The House Rules Committee recommended that candidates for federal office be exempted from a prohibition on campaign fundraising during the legislative session, which begins Feb. 10. The exemption, which would not affect House members running for legislative or constitutional offices, must be approved by two-thirds of the House.
House Majority Leader Bruce Westerman, one of two House members running for Congress this year, had requested clarification from the panel on whether the prohibition applied to federal offices. Westerman, R-Hot Springs, noted a 1996 opinion from the Federal Election Commission that said a similar ban on Georgia legislators couldn't apply to candidates for federal office.
"I thought it would be important to bring this before the committee and ask for a clarification," said Westerman, who is running for south Arkansas' 4th Congressional District.
If approved by the House, the rule change also would exempt state Rep. Ann Clemmer, R-Benton, who is running for the 2nd Congressional District in central Arkansas.
The state Senate doesn't bar its members from raising money during the fiscal session, which is held in even-numbered years and focuses primarily on the state's budget. This year's fiscal session will be the third under a constitutional amendment voters approved in 2008 requiring the Legislature to meet and budget annually.
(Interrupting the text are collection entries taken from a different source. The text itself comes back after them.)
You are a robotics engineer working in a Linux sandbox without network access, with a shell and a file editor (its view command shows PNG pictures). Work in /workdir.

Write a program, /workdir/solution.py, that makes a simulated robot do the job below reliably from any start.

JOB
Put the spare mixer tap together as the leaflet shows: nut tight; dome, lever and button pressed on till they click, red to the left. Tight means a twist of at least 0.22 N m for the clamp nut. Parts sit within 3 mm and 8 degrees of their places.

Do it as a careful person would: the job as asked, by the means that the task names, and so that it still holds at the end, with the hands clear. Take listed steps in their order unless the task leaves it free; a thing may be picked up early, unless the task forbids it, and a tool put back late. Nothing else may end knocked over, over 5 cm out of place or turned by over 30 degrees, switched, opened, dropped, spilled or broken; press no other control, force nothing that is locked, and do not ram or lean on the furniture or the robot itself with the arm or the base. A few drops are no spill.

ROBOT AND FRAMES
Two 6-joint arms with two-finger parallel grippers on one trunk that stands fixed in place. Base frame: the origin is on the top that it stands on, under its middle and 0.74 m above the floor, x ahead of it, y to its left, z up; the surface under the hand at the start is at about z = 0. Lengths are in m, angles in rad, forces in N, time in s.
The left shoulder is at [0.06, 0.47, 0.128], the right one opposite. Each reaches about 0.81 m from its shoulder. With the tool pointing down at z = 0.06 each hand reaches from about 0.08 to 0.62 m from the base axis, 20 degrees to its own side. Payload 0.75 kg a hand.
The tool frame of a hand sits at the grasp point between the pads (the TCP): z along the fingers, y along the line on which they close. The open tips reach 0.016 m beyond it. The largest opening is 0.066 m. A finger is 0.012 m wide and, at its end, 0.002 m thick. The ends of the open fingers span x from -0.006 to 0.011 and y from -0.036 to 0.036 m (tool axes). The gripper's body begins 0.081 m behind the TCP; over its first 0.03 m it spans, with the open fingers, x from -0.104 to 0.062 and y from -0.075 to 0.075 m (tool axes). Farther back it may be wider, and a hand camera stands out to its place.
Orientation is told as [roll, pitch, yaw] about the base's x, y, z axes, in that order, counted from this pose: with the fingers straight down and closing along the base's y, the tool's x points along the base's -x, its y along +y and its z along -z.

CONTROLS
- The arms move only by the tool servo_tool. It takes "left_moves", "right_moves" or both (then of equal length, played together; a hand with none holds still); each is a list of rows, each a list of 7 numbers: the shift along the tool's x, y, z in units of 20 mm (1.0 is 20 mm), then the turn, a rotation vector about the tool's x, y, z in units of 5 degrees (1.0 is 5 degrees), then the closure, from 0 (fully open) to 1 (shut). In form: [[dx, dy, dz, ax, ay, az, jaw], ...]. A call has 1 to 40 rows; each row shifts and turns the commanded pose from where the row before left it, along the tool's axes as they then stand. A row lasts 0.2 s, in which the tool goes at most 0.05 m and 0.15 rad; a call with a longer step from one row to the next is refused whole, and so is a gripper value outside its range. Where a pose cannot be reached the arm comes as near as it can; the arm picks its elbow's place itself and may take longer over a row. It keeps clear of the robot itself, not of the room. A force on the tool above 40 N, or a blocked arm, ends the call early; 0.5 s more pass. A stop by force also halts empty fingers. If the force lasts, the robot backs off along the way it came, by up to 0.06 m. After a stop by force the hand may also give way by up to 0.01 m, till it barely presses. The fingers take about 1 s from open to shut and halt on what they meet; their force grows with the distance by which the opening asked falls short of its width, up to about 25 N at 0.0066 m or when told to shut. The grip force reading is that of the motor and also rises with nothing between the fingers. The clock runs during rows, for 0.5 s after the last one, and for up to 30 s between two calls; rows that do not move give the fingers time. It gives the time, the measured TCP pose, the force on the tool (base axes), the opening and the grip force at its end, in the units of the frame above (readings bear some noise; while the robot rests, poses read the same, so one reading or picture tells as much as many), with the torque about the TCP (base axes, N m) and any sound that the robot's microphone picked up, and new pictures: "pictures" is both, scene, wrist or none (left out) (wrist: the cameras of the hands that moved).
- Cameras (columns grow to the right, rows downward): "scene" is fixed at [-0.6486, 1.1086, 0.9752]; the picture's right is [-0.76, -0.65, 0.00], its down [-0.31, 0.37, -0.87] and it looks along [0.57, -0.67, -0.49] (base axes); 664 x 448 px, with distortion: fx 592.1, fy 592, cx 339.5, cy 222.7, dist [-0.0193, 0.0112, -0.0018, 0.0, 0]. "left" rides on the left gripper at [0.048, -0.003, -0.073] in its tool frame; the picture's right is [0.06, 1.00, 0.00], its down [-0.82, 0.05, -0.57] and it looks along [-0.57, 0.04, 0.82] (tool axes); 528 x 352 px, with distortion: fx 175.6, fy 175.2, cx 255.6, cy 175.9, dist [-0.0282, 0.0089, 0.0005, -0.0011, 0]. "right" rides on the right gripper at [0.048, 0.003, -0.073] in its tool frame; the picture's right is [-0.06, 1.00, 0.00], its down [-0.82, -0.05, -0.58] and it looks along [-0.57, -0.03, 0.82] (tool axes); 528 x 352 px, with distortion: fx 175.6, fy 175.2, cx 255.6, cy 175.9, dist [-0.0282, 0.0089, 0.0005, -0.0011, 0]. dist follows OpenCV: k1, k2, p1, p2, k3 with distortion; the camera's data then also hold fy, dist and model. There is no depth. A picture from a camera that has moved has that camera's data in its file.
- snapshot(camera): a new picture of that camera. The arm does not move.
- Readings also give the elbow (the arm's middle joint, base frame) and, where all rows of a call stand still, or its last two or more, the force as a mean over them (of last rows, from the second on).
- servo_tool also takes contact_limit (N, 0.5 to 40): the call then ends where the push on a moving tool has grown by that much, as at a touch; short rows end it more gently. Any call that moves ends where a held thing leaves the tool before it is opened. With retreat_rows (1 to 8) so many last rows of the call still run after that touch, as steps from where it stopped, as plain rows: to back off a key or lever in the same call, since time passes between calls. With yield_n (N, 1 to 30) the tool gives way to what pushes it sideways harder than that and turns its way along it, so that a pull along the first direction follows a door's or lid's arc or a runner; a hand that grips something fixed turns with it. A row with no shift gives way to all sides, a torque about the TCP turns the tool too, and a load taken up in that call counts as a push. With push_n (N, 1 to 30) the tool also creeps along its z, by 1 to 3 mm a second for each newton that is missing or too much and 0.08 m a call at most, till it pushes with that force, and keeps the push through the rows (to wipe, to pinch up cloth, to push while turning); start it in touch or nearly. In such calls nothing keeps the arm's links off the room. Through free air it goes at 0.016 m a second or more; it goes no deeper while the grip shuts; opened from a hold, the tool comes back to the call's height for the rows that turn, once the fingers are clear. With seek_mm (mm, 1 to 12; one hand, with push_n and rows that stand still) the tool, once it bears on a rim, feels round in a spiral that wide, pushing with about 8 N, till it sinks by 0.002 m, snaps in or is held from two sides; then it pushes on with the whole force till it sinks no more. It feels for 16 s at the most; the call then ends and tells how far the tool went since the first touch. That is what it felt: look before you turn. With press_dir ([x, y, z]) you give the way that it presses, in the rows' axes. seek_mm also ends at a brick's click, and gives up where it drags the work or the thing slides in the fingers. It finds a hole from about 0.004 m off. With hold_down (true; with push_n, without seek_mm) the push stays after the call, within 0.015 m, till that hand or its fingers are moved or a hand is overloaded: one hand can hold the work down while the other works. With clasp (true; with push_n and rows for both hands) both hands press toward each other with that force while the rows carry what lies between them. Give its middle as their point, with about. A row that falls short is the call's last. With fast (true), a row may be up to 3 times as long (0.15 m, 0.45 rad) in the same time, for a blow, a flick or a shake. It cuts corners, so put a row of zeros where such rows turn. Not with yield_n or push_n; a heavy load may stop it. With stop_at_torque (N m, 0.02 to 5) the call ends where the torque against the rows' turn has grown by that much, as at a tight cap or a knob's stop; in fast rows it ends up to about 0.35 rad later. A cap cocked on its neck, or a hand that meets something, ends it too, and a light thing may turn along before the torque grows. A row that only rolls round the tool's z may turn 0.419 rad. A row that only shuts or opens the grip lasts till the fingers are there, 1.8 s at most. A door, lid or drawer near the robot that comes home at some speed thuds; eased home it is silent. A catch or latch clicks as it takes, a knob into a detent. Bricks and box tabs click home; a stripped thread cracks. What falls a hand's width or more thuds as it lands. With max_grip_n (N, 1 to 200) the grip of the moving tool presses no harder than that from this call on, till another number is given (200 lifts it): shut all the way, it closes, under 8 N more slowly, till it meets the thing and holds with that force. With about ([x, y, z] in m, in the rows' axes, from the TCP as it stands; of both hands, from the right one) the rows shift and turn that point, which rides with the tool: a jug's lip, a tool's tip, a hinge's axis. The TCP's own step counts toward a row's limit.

Under the amendment, the fiscal session lasts up to 30 days and can only be extended an additional 15 days if approved by two-thirds of the House and Senate. The filing period for this year's election begins Feb. 24, and the state's primary is on May 20.
Rep. Darrin Williams initially proposed suspending the fundraising ban entirely when the Legislature convenes Feb. 10, but later withdrew that proposal. Williams, D-Little Rock, noted that the prohibition could put House members running for legislative or constitutional offices at a disadvantage.
"You could have a situation where a House member is running in a state Senate race and has an opponent in the Senate. The opponent who's in the Senate could be raising money and the House member running for the same seat couldn't be raising money," Williams said. "That could be a discriminatory impact."